Казалось, она спала. Такая нежная, такая знакомая. Казалось, сейчас откроет глаза... но не открывала. Даймон рыдал возле ее тела от отчаяния, не в силах поверить – ее убили эти... слабые, бескрылые, они убили ее, сильную и нежную... Убили покровительницу, убили свою госпожу...
И тогда пришла та девушка... Шла она в своих белых, сияющих одеяниях, по разоренной деревне легко и спокойно, и в ее чистых, голубых глазах читалось сочувствие. Столь сильное, что Даймон на мгновение замер, позволил бескрылой подойти к ее телу, позволил положить белоснежную, пронизанную светом розу на грудь Анейлы.
– Не уничтожай более моего народа, Даймон, – с грустью прошептала она. – Не множь страданий на моей земле. И я дам ей жизнь. Искуплю нашу вину. Можешь выбрать из моего рода одну девушку, только одну, чтобы продлить жизнь Анейлы на человеческий век. Когда Анейла вновь умрет, а этого я не могу предотвратить, ты возьмешь жизнь еще одной моей дочери. И будешь так поступать до тех пор, пока не кончится твой век и твоей Анейлы. Так мы искупим свою вину. Одной молодой жизнью в одно поколение.

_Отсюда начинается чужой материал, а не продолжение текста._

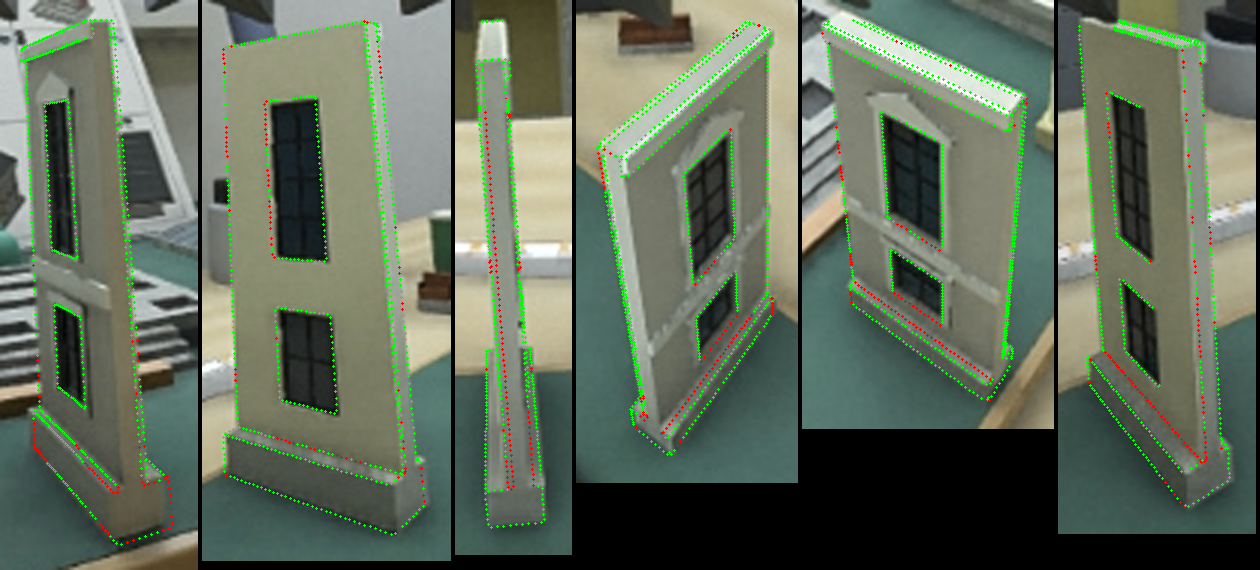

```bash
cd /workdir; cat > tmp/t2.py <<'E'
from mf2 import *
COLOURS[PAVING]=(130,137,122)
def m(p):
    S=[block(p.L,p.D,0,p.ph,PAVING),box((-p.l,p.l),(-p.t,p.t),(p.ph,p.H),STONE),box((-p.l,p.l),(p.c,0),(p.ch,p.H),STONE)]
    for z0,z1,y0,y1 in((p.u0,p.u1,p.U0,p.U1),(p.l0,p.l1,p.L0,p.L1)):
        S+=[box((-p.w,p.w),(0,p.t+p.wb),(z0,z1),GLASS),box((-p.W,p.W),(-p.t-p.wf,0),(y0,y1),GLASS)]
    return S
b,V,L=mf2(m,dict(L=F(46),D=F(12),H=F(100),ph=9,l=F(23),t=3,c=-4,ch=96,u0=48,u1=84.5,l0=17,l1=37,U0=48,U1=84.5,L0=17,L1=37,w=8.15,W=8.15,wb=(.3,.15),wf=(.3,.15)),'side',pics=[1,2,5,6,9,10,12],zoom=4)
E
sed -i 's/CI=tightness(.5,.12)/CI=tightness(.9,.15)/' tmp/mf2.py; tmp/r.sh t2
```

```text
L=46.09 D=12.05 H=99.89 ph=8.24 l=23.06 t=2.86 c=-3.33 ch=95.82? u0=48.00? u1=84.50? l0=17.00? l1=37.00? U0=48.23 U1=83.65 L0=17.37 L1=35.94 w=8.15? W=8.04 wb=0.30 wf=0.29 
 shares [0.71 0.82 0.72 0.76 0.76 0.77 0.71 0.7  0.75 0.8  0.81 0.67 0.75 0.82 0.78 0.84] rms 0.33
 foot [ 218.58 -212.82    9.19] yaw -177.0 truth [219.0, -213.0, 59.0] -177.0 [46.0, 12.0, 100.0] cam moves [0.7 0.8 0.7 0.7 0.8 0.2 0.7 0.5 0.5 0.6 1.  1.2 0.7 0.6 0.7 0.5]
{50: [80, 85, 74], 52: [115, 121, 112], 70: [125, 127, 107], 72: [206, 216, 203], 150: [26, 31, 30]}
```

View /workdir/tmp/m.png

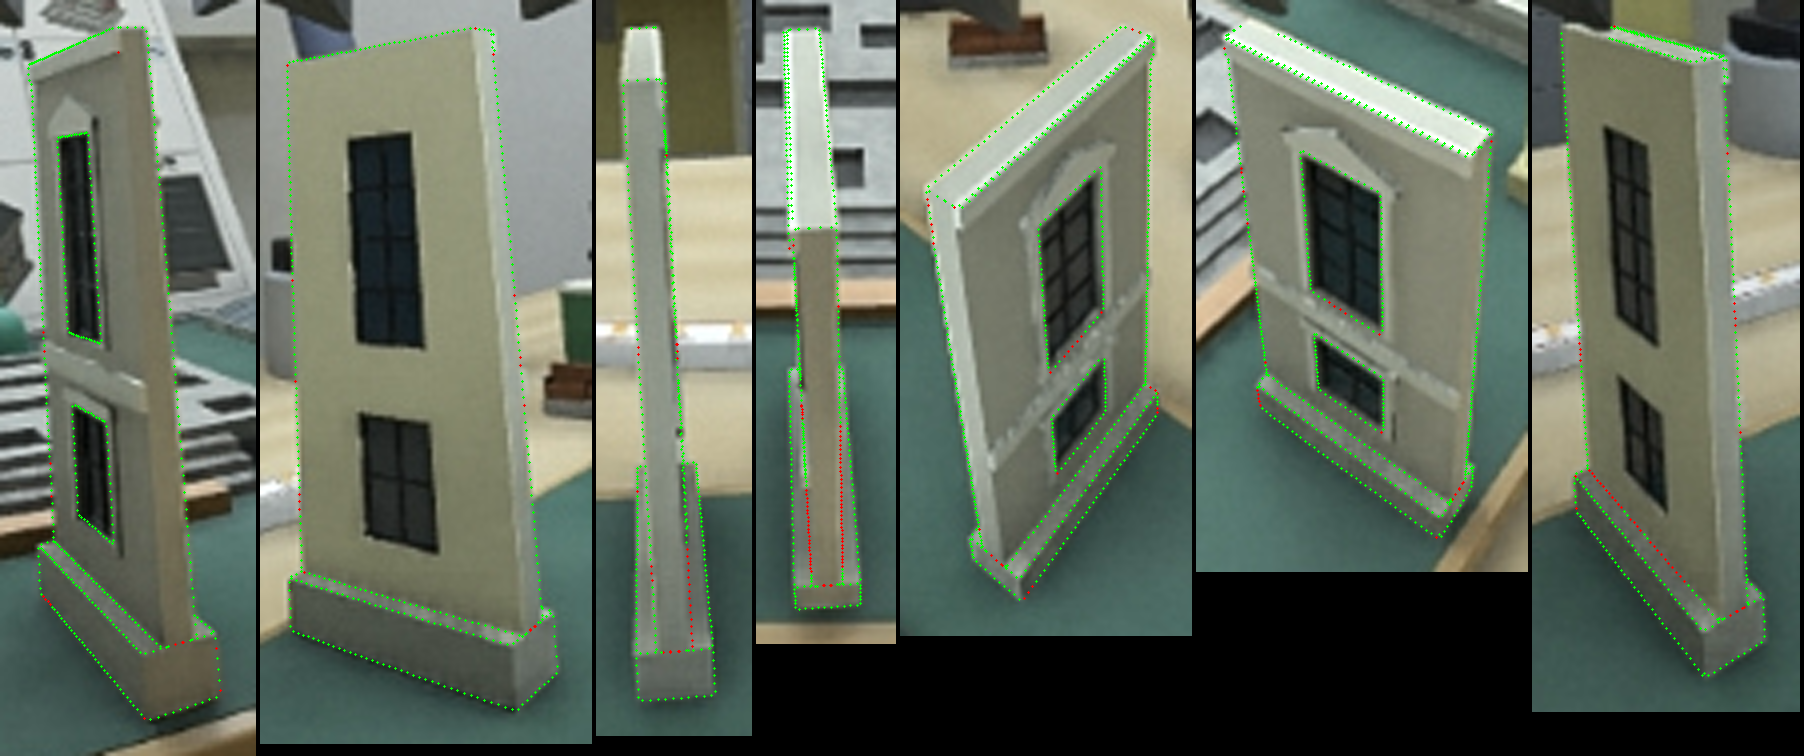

– Я не умею... убивать, – прошептал Даймон.
Девушка улыбнулась. В ее глазах Даймон увидел трупы своих жертв, и в чистой душе крылатого существа проснулось раскаяние, раскаяние, все еще смешанное с болью. Что он творит? Анейлу это не вернет, а боль его не утихнет...

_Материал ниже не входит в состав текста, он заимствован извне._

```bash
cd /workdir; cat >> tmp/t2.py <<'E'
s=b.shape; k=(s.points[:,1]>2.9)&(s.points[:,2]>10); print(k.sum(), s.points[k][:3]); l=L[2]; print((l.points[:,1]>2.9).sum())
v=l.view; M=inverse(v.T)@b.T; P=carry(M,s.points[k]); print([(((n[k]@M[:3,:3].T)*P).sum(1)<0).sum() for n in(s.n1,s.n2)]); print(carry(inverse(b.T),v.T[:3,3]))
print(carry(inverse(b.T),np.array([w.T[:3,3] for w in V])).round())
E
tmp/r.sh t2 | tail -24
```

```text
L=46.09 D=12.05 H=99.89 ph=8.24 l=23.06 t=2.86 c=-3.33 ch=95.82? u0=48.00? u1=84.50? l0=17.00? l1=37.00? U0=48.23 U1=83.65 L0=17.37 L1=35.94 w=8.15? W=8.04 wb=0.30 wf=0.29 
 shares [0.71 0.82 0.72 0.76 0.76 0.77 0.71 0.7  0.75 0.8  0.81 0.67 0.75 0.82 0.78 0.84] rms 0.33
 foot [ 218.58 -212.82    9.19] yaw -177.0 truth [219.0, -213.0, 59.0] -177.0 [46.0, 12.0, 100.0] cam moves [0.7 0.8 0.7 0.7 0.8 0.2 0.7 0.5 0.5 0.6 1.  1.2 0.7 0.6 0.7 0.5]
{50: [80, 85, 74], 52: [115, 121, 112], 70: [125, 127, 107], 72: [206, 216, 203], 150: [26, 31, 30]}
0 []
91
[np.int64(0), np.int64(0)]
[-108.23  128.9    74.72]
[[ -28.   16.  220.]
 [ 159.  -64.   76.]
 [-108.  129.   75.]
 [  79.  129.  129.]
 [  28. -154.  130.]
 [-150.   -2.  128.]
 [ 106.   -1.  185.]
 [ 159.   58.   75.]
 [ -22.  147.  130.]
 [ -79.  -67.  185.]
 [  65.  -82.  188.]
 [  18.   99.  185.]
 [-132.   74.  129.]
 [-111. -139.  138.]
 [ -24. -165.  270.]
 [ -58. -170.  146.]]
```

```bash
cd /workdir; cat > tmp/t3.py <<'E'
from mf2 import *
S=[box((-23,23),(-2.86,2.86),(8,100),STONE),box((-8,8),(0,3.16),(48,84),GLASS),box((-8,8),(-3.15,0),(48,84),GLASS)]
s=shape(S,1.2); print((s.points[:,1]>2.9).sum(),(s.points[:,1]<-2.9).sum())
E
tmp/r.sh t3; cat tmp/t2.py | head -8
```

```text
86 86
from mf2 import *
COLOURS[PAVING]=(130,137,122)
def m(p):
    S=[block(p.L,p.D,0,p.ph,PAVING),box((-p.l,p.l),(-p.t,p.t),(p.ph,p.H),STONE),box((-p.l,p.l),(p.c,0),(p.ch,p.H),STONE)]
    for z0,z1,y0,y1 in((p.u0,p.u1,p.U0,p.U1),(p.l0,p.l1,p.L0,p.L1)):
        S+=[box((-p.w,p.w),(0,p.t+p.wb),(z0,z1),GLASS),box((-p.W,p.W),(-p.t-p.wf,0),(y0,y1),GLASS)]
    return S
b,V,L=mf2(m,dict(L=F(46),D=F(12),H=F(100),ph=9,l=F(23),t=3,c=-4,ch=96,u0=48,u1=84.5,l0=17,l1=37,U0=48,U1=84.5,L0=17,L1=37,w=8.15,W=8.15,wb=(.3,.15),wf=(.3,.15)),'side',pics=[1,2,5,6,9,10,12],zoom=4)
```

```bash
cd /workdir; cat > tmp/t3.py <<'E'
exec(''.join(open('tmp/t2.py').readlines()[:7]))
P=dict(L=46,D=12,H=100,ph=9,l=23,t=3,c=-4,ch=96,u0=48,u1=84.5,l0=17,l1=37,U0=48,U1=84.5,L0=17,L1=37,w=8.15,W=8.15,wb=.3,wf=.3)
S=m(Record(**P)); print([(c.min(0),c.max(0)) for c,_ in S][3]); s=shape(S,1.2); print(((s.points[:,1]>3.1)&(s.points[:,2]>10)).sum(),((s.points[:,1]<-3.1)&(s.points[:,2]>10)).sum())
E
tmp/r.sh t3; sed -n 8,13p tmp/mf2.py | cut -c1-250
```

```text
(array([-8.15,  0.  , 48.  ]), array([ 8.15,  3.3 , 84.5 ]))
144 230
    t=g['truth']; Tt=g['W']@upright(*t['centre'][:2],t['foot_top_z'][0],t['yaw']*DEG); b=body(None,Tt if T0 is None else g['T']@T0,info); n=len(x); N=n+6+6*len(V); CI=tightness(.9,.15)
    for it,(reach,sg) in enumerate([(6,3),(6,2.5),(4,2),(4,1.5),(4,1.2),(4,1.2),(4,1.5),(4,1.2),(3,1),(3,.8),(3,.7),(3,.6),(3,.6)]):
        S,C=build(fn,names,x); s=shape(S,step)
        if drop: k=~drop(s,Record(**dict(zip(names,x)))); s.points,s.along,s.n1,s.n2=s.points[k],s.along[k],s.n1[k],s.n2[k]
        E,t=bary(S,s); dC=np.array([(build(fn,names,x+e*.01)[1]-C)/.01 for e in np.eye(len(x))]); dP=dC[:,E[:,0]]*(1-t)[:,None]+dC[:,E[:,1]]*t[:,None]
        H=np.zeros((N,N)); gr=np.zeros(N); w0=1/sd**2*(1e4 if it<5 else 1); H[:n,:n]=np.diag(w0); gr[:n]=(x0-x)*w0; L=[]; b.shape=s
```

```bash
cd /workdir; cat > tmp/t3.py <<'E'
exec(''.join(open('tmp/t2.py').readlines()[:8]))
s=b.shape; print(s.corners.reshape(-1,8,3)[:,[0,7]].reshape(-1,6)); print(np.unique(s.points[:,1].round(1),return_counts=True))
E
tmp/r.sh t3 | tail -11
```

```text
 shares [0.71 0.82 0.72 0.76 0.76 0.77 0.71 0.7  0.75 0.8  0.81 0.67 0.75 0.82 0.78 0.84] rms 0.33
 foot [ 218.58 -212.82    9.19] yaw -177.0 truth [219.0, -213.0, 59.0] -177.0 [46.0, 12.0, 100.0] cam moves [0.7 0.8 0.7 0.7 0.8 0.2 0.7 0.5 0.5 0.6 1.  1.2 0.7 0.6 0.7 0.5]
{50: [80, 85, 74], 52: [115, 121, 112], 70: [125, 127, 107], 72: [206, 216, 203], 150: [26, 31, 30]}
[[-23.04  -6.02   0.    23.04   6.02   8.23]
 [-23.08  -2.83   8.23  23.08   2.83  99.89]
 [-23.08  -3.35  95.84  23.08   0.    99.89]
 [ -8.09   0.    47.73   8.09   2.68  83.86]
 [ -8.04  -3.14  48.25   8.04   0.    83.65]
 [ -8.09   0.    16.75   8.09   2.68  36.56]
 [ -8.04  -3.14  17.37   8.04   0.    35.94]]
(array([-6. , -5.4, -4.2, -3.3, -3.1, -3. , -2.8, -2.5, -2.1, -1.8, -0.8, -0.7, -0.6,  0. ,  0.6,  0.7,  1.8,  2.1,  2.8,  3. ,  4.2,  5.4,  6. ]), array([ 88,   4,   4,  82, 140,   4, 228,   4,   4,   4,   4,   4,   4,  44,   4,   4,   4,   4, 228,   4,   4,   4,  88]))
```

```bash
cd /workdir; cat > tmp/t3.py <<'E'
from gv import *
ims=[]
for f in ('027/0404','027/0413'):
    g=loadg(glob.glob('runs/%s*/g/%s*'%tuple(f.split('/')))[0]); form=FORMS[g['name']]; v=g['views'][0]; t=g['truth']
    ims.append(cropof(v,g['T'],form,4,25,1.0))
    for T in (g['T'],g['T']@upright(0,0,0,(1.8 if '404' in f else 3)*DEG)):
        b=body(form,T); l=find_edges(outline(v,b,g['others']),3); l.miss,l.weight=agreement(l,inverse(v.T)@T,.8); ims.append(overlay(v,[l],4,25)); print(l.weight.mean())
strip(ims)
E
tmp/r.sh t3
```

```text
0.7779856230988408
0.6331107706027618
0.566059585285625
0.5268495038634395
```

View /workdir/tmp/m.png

– Тебе больше не надо убивать, – ответила девушка. – Дам тебе семь роз. Будешь дарить их избраннице, одну за другой. Видишь, капельки росы на лепестках? Для моих дочерей это самое большее искушение, и мгновенный яд. Яд, переносящий ее силы в шипы розы. Но если избранница не возьмет ни одного цветка, не испробует яда – оставь ее и ищи другую. И среди людей бывают слишком ценные, что отдать их твоей Анейле...

Как всегда, это произошло быстро. Анейла глубоко вздохнула, открыла глаза, и с легким сожалением посмотрела на лежавшую на ее груди почти черную розу. Розу, по шипам которой жизнь из бескрылой девушки перетекла в жизнь девушки-даймона.